Case ID: mo-app_147/html/0684-01.html
Source: Caselaw Access Project
Author: {"author": "GOODE, J.", "license": "Public Domain", "url": "https://static.case.law/"}
Date Created: 2024-08-24T03:29:51.129683

FRANK COPE et al., Respondents, v. C. E. THURSTON COMPANY, Appellant.
    St. Louis Court of Appeals,
    April 5, 1910.
    1. SALES: Contract: Construction. An. order for a carload of lemons equal to those first ordered, which were "fancy lemons, Harbor Brand,” would require the seller to furnish “fancy lemons, Harbor Brand,” if none but that grade and brand would be equal to those first bought; but if standard lemons or any other variety were considered in the trade to be equal to “fancy lemons, Harbor Brand,” the second order could be filled by sending lemons of a different variety.
    3k -: —:-: Breach of Contract: Market Value: Evidence. In an action for breach of a contract to sell lemons of a designated quality at Topeka, Kansas, a book of original entries showing sales at auction of lemons in the city of St. Louis was not competent evidence, since lemons were proved to have had a definite market value in Topeka around the dates of the purchase and it was therefore not necessary to go to another market to ascertain their value.
    
      Appeal from St. Louis City Circuit Court. — Eon. Eugene McQuillin, Judge.
    REVERSED AND REMANDED.
    
      Joseph A. Wright for appellant.
    (1) The court erred in giving instruction No. 2. on the second count. The contract for the second car only required the lemons to he equal to the first car. while the instruction required them to he fancy lemons, the fancy lemons of various packers and localities varying both in quality and price. Instruction No. 3 is open to the same objection. 2 Mechem on Sales, par. 1337, 1338 and 1339; Alvin Fruit & Truck Assn. v. Hartman, 123 S. W. 957; DeWitt v.

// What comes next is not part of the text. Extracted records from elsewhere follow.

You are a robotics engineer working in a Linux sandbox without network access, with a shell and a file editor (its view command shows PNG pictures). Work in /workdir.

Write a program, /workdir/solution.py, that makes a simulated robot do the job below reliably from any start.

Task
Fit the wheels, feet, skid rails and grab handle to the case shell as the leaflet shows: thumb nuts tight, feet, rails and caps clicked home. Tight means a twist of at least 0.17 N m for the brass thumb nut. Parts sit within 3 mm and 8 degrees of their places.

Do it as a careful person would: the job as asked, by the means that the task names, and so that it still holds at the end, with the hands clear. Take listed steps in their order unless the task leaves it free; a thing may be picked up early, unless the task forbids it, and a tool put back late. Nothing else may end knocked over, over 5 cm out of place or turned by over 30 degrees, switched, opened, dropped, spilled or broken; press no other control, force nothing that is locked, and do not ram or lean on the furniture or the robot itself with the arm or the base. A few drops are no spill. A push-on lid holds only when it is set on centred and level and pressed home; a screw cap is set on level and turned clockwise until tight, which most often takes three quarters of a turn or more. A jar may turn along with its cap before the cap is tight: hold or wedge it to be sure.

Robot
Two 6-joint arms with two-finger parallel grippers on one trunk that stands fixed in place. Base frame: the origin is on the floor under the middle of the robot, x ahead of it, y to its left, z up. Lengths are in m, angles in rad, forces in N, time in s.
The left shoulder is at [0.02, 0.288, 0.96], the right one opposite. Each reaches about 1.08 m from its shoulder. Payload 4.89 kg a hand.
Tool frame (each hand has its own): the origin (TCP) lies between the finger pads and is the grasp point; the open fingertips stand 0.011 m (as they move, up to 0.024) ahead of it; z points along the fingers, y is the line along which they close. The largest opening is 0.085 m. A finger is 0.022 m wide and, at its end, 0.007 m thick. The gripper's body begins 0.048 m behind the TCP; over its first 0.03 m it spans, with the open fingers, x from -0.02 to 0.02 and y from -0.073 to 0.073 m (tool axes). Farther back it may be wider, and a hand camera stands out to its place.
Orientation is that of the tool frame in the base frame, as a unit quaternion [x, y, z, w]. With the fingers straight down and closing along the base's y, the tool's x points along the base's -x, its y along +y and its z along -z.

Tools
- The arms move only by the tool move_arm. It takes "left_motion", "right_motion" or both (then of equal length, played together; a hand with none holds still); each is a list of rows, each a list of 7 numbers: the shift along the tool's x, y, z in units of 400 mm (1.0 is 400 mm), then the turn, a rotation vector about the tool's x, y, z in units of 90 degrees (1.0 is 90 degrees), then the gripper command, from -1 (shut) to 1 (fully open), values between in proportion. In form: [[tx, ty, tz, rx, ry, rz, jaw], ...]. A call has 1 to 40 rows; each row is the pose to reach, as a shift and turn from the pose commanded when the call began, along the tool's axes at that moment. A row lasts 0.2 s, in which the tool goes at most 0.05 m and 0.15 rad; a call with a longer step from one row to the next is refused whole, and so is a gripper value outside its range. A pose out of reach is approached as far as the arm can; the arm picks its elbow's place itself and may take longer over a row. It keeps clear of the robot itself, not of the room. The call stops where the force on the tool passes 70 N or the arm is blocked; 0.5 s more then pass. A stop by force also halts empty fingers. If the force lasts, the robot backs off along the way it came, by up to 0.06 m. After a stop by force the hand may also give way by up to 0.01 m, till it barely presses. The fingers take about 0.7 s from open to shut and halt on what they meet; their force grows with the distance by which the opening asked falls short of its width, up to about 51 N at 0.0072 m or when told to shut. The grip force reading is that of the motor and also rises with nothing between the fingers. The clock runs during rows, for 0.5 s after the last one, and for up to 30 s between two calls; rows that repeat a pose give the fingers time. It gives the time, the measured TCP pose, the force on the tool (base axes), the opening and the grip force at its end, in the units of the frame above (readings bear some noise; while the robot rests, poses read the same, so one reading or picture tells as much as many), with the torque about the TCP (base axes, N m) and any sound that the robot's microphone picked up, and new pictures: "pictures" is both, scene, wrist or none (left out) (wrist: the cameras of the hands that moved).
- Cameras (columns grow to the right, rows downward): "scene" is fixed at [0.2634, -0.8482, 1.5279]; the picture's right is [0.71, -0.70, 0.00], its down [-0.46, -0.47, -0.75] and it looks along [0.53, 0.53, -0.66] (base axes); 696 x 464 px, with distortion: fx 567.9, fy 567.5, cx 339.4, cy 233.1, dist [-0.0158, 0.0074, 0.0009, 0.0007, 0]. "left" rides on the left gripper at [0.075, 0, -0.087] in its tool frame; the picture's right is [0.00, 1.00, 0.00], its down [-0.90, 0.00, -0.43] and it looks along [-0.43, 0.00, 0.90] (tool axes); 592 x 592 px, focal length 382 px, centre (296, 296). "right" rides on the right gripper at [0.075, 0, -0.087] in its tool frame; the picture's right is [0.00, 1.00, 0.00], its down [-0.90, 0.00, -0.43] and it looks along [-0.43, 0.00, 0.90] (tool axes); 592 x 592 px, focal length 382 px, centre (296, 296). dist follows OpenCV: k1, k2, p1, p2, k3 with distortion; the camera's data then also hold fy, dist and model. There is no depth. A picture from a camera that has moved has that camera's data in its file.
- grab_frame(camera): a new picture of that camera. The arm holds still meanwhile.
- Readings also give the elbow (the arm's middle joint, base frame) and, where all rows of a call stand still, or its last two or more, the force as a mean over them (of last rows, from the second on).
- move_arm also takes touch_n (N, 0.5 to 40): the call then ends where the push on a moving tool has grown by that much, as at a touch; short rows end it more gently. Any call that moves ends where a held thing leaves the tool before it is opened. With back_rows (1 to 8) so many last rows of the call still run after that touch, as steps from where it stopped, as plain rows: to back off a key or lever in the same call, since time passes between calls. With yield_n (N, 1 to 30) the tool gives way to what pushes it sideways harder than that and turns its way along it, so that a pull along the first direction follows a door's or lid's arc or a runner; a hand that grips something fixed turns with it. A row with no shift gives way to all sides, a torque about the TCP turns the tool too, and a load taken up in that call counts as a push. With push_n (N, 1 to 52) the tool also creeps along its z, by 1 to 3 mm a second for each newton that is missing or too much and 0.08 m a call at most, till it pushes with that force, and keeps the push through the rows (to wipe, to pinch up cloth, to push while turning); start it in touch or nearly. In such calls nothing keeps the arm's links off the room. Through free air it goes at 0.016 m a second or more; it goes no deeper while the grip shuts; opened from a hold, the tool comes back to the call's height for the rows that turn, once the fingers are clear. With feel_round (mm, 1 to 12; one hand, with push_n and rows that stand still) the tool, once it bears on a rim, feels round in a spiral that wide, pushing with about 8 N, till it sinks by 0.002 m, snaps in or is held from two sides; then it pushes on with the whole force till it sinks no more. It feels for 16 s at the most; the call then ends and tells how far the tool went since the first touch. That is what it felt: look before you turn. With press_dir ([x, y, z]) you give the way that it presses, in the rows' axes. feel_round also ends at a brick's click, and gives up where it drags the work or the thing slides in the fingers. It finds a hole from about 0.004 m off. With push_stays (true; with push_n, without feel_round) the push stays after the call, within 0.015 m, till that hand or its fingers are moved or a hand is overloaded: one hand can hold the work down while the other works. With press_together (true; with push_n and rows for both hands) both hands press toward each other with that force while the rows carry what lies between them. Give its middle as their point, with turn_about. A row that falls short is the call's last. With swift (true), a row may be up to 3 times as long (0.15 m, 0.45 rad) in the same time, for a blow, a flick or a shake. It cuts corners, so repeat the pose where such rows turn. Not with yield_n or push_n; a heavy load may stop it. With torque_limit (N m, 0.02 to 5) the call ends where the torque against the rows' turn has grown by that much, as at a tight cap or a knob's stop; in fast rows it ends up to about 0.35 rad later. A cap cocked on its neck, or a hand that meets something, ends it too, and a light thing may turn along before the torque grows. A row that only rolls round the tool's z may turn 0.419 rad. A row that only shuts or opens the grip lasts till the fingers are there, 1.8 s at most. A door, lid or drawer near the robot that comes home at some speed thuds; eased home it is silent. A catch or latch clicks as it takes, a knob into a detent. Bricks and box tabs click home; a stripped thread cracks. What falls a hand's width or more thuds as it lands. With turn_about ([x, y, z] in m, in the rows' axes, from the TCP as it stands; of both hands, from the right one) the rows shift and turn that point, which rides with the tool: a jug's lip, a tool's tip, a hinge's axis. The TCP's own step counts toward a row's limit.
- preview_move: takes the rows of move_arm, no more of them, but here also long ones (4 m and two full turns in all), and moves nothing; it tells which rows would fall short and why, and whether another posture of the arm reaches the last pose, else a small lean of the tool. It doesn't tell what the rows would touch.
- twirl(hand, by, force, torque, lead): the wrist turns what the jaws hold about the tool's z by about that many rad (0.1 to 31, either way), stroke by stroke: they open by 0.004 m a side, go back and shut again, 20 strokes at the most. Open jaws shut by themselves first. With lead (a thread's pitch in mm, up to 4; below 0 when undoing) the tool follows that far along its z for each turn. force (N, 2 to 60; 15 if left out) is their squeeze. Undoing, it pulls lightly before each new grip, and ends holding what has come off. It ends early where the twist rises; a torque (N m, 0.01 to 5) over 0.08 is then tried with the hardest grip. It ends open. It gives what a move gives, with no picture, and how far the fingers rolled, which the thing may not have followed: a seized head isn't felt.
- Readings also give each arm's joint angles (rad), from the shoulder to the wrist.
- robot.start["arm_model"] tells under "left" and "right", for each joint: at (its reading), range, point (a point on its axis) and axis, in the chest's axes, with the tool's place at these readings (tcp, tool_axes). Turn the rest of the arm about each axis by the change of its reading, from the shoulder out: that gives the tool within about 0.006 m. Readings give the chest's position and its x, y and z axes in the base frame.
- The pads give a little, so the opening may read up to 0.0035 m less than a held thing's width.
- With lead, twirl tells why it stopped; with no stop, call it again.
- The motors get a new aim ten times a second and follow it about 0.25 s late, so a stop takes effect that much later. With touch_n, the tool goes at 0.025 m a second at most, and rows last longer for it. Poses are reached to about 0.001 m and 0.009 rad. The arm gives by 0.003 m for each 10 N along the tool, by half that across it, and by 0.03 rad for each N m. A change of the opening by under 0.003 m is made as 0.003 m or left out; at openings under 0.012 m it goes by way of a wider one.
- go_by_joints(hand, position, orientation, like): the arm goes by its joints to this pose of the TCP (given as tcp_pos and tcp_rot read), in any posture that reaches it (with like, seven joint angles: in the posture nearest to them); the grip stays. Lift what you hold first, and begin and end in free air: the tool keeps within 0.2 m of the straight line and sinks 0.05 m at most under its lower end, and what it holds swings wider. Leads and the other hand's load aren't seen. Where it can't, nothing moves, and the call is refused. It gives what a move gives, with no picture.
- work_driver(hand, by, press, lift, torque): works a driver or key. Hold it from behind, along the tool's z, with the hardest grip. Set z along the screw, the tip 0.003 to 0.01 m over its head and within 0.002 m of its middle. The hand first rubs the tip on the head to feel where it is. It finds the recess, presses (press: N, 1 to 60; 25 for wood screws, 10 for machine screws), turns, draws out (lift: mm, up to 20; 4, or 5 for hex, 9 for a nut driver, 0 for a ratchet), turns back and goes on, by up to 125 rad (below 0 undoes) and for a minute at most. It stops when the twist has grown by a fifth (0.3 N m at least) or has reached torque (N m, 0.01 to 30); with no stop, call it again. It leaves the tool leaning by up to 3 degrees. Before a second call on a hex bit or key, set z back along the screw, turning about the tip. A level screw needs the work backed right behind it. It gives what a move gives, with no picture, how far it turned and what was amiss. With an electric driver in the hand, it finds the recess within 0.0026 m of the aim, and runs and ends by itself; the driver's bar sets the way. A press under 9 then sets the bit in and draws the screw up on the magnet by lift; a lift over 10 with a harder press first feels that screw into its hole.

Berry, 134 U. S. 306; Sweat v. Shumway, 102 Mass. 365'. (2) The court erred in rejecting evidence of sales at auction in St. Louis for the period in. question, and in rejecting evidence that the freight rate was the same to both St. Louis and Topeka. 16 Ene., 1143-1145'; 2 Wharton on Evi., par. 1290; Sinclair v. Railroad, 70 Mo. App. 588; Jones v. Railroad, 53 Ark. 27; Cohen v. Platt, 69 N. T. 348; Harris v. Railroad, 58 N. T. 660.
    
      Benj. J. Klene for respondents.
    1. The instructions 2 and 3 fairly presented to the jury the plaintiffs’ theory of the case, to-wit: That the plaintiffs purchased “choice” lemons, and that defendant delivered instead an inferior grade of lemons, to-wit, “standard” lemons, and stated a correct interpretation of the contract. Fruit & Truck Assn. v. Hartman, 123 S. W. 957. 2. It is the general rule in a suit for the breach of a warranty, that the measure of damage is the difference between the contract price and the value of the goods actually delivered at the place of delivery, to-wit, Topeka, at or about the time of the delivery. Buffington v. Railroad, 118 Mo. App. 480; Davis v. Railroad, 122 Mo. App. 644; Andrews v. Schreiber, 93 Fed. 367; Miles v. Withers, 76 Mo. App. 91; Brown v. Emerson, 66 Mo. App. 63; Hayner v. Churchill, 29 Mo. App. 676; Brockhaus v. Schilling, 52 Mo. App. 73; Bank v. Crocker, 111 Mass. 166; Erwin v. Harris, 87 Ga. 333; Ramish v. Kirschhanm, 109 • Cal. 659. 3. The contract was to sell “fancy lemons” and was a warranty of their quality, and to furnish “standards” instead was a breach of such warranty. Fruit & Truck Assn. v. Hartman, 123 S. W. 957.
   GOODE, J.

Through C. W. Page, a broker in Topeka, Kansas, plaintiffs, who are fruit dealers in said city, purchased on April 24, 1907, of defendants, who are fruit dealers in Riverside, California, a carload of lemons. The purchase was made upon the followr ing telegram sent by defendants to Page and submitted by him to plaintiffs:

“Riverside, Calif., April 24, 1907.
“We quote for spot cash subject to being unsold; car shipped 23rd; Fancy Lemons Harbor Brand, 30 boxes 240s; 305 boxes 300s, 75 boxes 360s, $3.35 per box; discount on 240s, 25 cents. Wire quick if wanted, others figuring on it.
“C. A. ThuestoN CompaNy.”

Plaintiffs agreed to buy a carloád of lemons on the terms of that offer and Page transmitted this message to defendants:

“Topeka, Kansas, April 24, 1907. “C. E. Thurston Company, Riverside, Calif.
“Answering your wire of to-day Cope accept lemons 3.35. Will wire bank guarantee when confirmed.
“C. W. Page.”

The next day, April 25, 1907, Page sent the following telegram to defendants pursuant to an order given by plaintiffs for another carload of lemons:

“C. E. Thurston Company, Riverside, Calif.
“Cope offers $3.35 ear lemons equal ear bought spot cash we advise shipping ventilation.
“C. W. Page.”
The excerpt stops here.